Et la crise d'adolescence aura encore bon dos, permettant de "comprendre" les errements fréquents, très fréquents, puisqu'une enquête parue l'été dernier démontrait qu'un responsable d'établissement sur deux s'était déjà fait agresser. L'affaire de Bègles est tout sauf une surprise et on aurait surtout bien tort de croire qu'il s'agit d'adolescents auteurs de l'un de ces fameux « pétages de plombs », lesquels ont aussi bon dos que les crises de nos jeunes à qui il ne faudrait surtout pas faire la moindre morale, au prétexte que cela serait affreusement réactionnaire.

Non, la cause de ce déferlement inopiné de violence, ne se situe pas seulement dans une adolescence malmenée ou méprisée dans ce que l'on a coutume d'appeler des classes poubelles et qui ne devraient justement pas en être.

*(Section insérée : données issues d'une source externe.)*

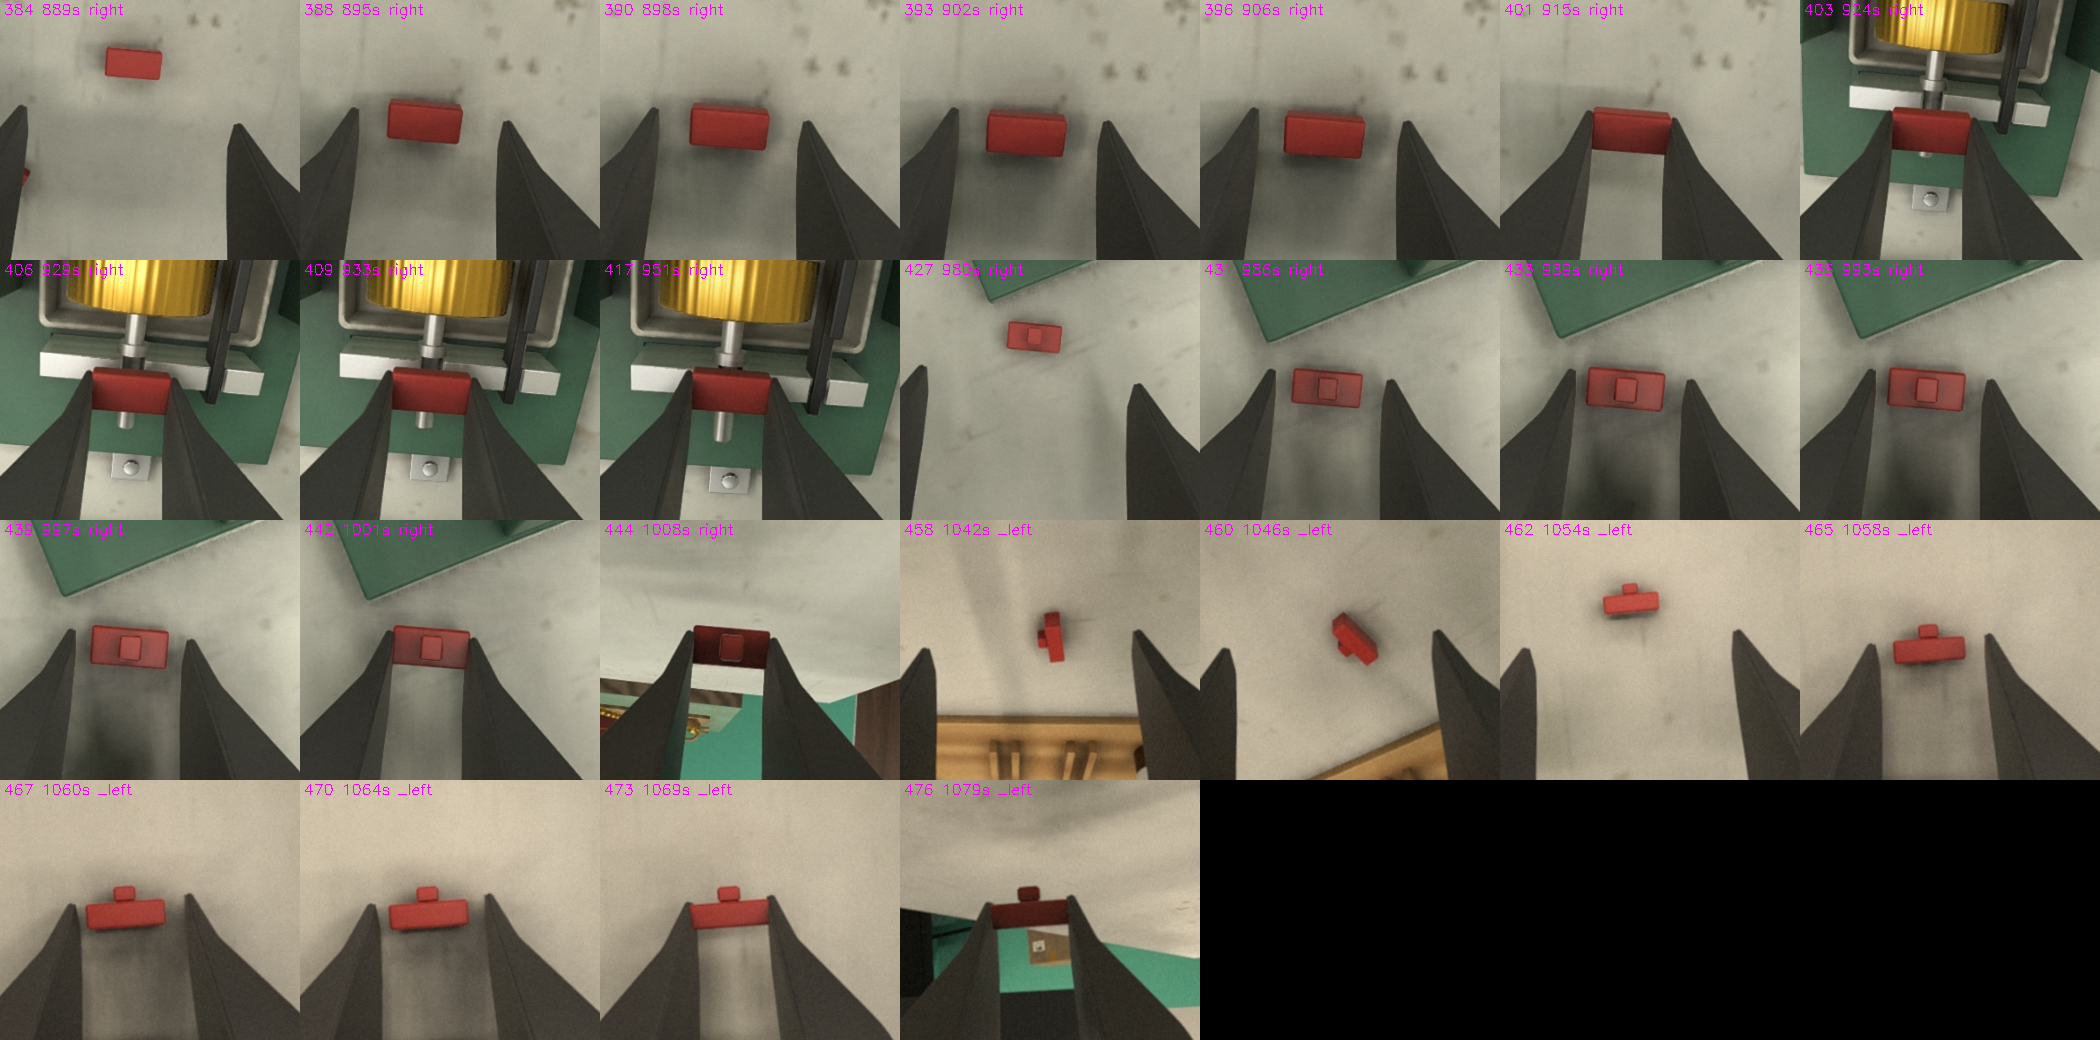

Côté parents, on paye là ces habitudes modernes de se pâmer benoîtement devant les petites têtes blondes de nos garçons que l'on souhaite bagarreurs et virils, parce que c'est valorisant et puis c'est trop drôle, d'être le géniteur d'un vrai petit caïd. Et on a ri au début, devant des mains levées sur maman, non réprimées, des gros mots et des bêtises non sanctionnés, des comédies pendables devant lesquelles on a cédé parce que tout cela est possible tant que l'enfant est petit. Et puis l'enfant a grandi et les âneries sont devenues moins drôles, les accès de violence moins anodins. Alors on a commencé, croit-on, à éduquer, disons, à tenter de réparer les dégâts. Mais voilà, les plis pris avant six ans sont ceux qui restent. Ces habitudes permises à nos enfants petits, de tenir tête aux adultes, d'exprimer colères et pulsions, de traiter d'égal à égal avec des géniteurs, puis finalement de supérieur à inférieurs, puisque l'enfant est comblé, quasiment en toutes circonstances, par des parents à son service, deviennent des traits de comportement qui vont s'ancrer durablement dans le fonctionnement des enfants, puis des adolescents et enfin des jeunes gens. Ils seront parfois coupables de violences retrouvées à la une des journaux et qui se terminent en marches blanches avec la boule au ventre. Comment en est-on arrivé là ? L'éducation doit commencer très tôt, avant la marche et avant la parole, elle sécurise, fixe les cadres, permet à l'enfant d'évoluer en société et d'aller au devant de ses congénères en toute sécurité, car ils vont tous maîtriser des codes communication et de comportement communs. Faute de quoi, l'enfant devenu exaspérant, fait l'objet d'un rejet, par la parole, le mépris, les longues heures de garderie ou de cantine, l'abandon, jusqu'à point d'heure, au milieu des bâtiments ou des lotissements, faute de pouvoir fixer sereinement des heures de coucher.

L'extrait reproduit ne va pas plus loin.